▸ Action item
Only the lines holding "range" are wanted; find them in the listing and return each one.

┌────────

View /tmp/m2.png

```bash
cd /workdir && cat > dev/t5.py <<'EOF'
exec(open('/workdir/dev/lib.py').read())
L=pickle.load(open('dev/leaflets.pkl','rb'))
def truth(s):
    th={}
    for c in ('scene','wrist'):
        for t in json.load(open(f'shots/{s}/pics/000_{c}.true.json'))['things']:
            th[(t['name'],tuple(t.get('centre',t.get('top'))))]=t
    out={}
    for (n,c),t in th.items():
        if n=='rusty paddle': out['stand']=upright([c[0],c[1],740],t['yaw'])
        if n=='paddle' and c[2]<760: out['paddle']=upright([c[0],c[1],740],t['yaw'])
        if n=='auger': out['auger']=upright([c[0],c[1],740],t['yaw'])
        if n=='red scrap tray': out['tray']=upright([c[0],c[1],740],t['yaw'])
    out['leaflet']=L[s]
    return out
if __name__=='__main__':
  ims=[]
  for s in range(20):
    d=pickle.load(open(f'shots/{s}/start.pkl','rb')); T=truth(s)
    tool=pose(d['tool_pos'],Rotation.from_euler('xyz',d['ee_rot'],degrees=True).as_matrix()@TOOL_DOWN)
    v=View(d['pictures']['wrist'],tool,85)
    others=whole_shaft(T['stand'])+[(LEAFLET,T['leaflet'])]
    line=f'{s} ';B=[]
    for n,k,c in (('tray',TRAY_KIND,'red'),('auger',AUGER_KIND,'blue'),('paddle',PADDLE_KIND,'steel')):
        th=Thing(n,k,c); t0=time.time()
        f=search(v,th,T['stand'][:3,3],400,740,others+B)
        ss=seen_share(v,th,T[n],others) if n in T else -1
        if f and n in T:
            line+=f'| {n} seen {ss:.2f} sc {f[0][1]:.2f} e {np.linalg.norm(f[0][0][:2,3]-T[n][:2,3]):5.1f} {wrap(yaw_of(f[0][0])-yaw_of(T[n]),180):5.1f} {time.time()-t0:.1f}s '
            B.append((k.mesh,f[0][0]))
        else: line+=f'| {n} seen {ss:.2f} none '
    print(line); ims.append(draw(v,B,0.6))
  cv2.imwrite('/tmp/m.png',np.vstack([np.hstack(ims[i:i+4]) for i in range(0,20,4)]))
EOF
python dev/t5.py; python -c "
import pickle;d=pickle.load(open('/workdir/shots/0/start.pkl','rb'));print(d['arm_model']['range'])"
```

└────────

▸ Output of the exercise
  for s in range(20):
  cv2.imwrite('/tmp/m.png',np.vstack([np.hstack(ims[i:i+4]) for i in range(0,20,4)]))
import pickle;d=pickle.load(open('/workdir/shots/0/start.pkl','rb'));print(d['arm_model']['range'])"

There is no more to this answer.